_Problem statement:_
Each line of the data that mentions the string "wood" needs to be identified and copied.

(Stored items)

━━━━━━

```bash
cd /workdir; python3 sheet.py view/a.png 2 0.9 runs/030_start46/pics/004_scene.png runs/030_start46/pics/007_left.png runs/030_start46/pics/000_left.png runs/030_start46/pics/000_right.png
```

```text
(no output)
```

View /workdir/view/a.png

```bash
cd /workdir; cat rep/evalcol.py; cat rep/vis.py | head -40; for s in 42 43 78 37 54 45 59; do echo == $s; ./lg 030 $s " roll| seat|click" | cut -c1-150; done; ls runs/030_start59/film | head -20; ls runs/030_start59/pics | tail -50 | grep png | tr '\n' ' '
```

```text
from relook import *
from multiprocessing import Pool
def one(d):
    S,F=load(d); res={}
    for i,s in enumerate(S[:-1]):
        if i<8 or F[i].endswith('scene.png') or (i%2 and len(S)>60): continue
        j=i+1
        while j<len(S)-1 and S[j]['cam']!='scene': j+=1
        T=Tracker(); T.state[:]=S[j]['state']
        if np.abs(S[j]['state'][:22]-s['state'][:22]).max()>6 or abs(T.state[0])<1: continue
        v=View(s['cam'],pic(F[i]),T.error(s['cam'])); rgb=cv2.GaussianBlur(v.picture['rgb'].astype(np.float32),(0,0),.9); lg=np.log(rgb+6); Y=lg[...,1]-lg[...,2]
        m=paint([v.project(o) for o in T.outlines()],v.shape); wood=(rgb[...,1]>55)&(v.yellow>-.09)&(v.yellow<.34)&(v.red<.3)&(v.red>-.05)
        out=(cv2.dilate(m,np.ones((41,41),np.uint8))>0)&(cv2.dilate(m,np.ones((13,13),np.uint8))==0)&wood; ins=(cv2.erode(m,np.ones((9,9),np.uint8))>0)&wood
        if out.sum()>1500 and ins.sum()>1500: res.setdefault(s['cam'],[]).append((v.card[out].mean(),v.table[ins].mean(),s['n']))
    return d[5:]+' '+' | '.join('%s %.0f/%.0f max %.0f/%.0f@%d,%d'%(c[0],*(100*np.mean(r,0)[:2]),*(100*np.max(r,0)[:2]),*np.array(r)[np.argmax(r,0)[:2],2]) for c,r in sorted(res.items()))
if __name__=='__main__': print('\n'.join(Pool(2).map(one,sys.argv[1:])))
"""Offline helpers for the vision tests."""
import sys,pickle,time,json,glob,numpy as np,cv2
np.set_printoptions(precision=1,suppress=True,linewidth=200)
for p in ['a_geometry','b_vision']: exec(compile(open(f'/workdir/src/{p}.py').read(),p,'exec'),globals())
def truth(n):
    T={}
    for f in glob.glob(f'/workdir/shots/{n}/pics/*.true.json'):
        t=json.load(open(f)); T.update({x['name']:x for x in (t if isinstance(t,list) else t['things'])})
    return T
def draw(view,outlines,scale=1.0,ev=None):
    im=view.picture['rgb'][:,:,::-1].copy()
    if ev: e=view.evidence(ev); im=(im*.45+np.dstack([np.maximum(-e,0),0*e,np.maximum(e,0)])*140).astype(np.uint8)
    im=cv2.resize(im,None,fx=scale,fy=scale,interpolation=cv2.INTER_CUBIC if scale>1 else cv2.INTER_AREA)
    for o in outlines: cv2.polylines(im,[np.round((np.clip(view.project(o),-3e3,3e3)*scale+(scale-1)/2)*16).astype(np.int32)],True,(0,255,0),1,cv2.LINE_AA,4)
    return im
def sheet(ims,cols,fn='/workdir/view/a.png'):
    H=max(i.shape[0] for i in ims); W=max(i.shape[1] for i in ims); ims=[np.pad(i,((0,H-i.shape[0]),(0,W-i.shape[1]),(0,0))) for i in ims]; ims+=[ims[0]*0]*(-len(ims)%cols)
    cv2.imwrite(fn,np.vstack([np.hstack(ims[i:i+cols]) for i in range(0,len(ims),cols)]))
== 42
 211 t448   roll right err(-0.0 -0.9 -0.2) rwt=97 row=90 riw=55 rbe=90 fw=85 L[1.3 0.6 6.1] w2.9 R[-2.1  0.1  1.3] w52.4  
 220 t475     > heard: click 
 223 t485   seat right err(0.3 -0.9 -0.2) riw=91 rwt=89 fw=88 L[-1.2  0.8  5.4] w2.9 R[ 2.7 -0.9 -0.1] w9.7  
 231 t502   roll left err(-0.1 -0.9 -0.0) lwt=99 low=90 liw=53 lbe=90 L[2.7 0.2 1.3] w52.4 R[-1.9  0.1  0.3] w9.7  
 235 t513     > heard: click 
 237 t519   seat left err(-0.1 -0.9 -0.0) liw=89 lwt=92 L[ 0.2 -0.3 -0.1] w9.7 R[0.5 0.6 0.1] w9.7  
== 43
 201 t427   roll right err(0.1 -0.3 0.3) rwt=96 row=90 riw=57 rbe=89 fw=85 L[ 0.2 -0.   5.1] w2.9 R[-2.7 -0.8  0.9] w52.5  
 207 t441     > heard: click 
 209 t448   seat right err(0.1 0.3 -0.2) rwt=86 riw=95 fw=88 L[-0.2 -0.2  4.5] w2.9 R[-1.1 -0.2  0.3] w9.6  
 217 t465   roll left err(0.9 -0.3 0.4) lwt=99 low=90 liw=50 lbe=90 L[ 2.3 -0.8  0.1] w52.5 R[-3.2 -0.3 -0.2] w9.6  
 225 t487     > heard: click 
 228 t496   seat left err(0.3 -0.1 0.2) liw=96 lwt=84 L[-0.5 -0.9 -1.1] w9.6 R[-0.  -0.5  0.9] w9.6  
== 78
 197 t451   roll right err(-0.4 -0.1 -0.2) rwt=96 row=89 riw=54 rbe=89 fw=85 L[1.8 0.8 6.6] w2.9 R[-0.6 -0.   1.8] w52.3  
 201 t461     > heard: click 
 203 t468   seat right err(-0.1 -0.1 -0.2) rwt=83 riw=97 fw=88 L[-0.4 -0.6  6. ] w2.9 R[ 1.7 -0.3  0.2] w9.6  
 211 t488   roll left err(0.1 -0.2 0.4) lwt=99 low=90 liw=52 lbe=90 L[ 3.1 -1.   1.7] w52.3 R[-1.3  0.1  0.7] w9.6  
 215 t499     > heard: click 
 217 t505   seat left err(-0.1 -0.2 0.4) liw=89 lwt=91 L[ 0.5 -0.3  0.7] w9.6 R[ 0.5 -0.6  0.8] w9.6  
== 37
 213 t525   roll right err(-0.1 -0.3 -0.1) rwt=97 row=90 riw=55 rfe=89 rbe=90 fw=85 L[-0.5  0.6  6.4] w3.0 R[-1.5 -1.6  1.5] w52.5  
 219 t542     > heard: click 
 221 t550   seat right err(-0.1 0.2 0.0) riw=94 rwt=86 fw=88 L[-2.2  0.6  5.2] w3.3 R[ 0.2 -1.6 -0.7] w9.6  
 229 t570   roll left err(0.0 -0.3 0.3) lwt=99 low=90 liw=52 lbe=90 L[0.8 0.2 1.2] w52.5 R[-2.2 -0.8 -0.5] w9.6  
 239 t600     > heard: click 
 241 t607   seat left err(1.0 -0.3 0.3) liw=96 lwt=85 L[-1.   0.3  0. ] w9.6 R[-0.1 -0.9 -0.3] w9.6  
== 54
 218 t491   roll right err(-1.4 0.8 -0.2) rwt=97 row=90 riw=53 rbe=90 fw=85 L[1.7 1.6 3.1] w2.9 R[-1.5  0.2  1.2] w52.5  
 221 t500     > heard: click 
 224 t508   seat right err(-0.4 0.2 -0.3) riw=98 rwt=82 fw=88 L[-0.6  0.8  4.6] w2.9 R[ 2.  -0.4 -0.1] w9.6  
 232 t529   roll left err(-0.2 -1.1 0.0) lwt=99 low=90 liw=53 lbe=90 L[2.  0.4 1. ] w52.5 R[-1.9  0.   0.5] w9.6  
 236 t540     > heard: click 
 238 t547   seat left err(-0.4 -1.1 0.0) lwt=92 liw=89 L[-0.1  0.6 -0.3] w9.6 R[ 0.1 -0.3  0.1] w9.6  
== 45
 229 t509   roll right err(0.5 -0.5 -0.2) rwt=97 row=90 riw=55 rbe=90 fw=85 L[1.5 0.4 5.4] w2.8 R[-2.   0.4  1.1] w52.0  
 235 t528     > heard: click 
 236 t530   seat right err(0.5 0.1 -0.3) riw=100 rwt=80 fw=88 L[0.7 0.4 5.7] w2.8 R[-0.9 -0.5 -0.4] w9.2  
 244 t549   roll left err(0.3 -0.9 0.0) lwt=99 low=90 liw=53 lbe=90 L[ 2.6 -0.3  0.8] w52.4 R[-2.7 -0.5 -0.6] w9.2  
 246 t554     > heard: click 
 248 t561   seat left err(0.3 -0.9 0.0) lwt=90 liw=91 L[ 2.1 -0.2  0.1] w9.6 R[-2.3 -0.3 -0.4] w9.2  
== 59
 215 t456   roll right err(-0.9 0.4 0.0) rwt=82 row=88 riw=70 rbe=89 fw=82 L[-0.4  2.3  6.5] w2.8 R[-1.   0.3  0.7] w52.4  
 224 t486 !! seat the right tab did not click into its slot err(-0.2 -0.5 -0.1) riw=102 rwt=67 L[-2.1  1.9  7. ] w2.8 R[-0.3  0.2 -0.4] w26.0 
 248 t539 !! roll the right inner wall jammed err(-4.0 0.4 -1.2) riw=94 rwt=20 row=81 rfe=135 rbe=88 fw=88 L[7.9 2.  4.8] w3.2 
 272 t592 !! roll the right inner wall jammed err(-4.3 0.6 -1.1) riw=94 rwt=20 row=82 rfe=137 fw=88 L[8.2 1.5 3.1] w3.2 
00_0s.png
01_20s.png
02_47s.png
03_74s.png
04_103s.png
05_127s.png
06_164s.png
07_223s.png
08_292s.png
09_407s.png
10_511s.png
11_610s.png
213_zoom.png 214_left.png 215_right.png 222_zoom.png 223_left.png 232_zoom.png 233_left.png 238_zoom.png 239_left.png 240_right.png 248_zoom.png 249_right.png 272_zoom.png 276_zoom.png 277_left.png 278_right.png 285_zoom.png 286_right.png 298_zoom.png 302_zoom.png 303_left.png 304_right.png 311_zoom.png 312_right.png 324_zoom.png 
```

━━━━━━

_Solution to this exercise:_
        m=paint([v.project(o) for o in T.outlines()],v.shape); wood=(rgb[...,1]>55)&(v.yellow>-.09)&(v.yellow<.34)&(v.red<.3)&(v.red>-.05)
        out=(cv2.dilate(m,np.ones((41,41),np.uint8))>0)&(cv2.dilate(m,np.ones((13,13),np.uint8))==0)&wood; ins=(cv2.erode(m,np.ones((9,9),np.uint8))>0)&wood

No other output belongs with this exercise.